MOSCOW (MRC) -- INEOS Group Holdings S.A.announces its trading performance for the second quarter of 2014, said the producer in its press release.
Based on unaudited management information INEOS reports that EBITDA for the second quarter of 2014 was EUR447 million, compared to EUR365 million for Q2, 2013 and EUR401 million for Q1, 2014.
North American markets have continued to be strong, taking full benefit from their current feedstock advantage. Market conditions in Europe have shown further signs of improvement in the quarter. In contrast, markets in Asia have generally remained soft.
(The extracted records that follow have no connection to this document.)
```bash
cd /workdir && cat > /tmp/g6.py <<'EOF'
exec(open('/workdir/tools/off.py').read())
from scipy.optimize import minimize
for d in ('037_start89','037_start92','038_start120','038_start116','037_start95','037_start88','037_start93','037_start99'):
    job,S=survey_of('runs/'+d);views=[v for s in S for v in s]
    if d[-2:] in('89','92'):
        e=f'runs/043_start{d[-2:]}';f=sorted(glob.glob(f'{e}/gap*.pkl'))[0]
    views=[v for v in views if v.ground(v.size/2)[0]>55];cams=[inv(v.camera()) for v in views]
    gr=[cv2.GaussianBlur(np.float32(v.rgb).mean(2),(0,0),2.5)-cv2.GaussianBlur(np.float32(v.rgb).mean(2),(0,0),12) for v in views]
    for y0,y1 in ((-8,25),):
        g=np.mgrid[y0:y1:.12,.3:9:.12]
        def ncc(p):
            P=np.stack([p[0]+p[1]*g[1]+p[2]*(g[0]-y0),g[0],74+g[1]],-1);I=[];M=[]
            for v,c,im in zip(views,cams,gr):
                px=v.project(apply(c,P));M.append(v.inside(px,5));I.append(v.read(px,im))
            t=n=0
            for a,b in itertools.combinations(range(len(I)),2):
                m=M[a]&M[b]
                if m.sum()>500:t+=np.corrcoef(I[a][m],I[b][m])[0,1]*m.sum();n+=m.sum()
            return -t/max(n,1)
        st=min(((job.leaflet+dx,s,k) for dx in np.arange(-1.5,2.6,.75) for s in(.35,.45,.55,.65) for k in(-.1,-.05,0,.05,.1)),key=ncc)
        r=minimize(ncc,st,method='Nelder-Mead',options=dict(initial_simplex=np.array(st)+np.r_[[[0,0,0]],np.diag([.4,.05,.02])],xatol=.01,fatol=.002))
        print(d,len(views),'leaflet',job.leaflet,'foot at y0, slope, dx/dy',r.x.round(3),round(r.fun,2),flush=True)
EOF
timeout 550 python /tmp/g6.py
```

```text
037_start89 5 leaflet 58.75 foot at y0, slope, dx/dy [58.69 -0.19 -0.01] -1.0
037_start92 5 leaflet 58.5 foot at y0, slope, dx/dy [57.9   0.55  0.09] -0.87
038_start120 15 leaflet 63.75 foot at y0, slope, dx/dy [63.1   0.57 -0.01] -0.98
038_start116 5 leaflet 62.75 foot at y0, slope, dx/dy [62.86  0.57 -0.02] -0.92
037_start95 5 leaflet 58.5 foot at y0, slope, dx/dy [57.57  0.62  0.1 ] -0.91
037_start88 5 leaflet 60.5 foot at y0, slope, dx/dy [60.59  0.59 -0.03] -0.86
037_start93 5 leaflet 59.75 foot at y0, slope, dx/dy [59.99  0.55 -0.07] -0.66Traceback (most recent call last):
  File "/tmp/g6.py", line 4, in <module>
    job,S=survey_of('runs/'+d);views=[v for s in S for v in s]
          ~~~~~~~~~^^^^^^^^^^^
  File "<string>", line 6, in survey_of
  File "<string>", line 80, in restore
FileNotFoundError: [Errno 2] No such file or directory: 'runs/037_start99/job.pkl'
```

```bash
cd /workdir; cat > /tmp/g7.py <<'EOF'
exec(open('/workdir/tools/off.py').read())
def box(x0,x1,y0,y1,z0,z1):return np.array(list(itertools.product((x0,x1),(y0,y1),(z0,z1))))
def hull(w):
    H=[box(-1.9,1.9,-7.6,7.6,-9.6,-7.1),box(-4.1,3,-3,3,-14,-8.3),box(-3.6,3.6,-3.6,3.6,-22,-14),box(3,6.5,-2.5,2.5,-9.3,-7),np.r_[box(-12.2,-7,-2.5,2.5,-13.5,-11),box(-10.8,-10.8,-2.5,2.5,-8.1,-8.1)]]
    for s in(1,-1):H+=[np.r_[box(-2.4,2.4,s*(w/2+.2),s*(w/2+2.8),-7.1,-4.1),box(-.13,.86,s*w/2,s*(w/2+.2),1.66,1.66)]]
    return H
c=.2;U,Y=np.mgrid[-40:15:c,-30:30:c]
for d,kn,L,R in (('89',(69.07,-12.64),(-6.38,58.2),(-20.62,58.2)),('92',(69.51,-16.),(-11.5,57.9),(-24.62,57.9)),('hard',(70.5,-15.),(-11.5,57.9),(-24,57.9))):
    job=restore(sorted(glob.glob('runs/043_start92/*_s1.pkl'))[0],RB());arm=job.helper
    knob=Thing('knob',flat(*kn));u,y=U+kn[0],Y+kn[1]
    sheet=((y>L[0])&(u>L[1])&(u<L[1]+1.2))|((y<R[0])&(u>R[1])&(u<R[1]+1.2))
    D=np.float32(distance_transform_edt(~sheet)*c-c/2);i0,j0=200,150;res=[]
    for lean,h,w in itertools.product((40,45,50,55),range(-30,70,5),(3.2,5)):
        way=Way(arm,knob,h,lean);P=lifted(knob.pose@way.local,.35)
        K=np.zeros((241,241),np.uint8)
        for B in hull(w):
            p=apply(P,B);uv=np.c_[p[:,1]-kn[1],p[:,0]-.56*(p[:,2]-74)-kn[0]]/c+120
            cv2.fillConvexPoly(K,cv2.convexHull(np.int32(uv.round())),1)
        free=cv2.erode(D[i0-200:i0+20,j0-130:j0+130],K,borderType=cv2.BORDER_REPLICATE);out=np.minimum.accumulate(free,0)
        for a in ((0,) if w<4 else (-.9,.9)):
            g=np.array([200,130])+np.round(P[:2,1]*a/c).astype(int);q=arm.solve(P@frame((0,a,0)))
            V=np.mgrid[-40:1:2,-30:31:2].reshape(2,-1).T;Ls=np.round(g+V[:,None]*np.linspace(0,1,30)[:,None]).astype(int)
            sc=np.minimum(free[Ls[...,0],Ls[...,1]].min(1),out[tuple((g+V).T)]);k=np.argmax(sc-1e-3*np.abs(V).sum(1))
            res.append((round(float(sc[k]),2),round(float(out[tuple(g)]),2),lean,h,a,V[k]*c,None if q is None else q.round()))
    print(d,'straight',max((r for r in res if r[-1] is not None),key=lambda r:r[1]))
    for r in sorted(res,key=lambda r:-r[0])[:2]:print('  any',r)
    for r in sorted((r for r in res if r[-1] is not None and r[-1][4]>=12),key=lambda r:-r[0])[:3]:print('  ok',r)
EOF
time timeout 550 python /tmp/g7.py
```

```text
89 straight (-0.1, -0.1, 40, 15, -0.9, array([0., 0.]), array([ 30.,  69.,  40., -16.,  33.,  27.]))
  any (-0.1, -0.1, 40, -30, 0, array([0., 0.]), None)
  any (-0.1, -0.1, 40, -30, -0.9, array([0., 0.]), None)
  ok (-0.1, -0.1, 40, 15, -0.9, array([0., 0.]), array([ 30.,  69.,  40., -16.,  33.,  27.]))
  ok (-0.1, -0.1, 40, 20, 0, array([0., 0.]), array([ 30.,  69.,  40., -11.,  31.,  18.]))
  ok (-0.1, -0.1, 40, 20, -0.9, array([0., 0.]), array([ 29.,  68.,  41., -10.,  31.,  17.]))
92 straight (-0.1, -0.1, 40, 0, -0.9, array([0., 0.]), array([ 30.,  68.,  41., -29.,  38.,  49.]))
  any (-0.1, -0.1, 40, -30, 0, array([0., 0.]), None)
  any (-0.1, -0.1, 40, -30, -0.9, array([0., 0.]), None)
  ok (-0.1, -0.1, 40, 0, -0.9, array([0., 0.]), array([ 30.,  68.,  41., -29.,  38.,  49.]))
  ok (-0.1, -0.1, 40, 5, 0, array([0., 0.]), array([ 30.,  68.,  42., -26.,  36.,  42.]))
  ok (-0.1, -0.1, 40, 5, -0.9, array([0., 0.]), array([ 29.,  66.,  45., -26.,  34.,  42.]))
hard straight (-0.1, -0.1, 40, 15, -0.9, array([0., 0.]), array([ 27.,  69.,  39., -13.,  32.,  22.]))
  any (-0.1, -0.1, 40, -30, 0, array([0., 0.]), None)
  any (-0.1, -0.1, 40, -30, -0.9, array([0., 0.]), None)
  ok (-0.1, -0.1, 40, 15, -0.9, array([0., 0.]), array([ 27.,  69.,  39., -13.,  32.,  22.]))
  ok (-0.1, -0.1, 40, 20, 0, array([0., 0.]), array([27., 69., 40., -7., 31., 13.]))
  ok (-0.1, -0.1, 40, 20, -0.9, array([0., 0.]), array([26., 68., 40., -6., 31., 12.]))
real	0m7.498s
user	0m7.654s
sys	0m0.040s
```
O&P North America reported EBITDA of EUR236 million compared to EUR221 million in Q2, 2013. The business has continued to benefit from its flexibility to be able to utilise cheaper NGL feedstocks to maintain healthy margins. The US cracker business environment was strong with top of cycle margins and high operating rates throughout the quarter. Polymer demand was very robust, with tight markets and high margins supported by an improving US economy.
Chemical Intermediates reported EBITDA of EUR132 million compared to EUR104 million in Q2, 2013.
O&P Europe reported EBITDA of EUR79 million compared to EUR40 million in Q2, 2013. Demand for olefins in the quarter was balanced, with industry cracker operating rates remaining trimmed. Margins were relatively steady in the quarter, with a solid aromatics performance offset by weak butadiene margins. Polymer demand was firm with good volumes and stable margins in the quarter. The partial closure of the cracker in Lavera during Q2, 2013 adversely impacted the results for that quarter. The results for Q2, 2013 were also adversely impacted by the poor performance at O&P UK. The Group disposed of the O&P UK business on October 1, 2013.
The Group has continued to focus on cash management and liquidity. Net debt was approximately EUR6.2 billion at the end of June 2014. Cash balances at the end of the quarter were EUR1,087 million, and availability under undrawn working capital facilities was EUR271 million. Net debt leverage was approximately 4.0 times as at the end of June 2014.
As MRC wrote before, Solvay SA and Ineos Group AG have given a name to their chlorovinyls joint venture, Inovyn, as the two firms prepare the launch the company by the end of 2014. The new company will officially open following divestments by both companies required by the European Commission. Until completion, Solvay and Ineos will continue to run their businesses separately.
INEOS Group Limited is a privately owned multinational chemicals company consisting of 15 standalone business units, headquartered in Rolle, Switzerland and with its registered office in Lyndhurst, United Kingdom. It is the fourth largest chemicals company in the world measured by revenues (after BASF, Dow Chemical and LyondellBasell) and the largest privately owned company in the United Kingdom.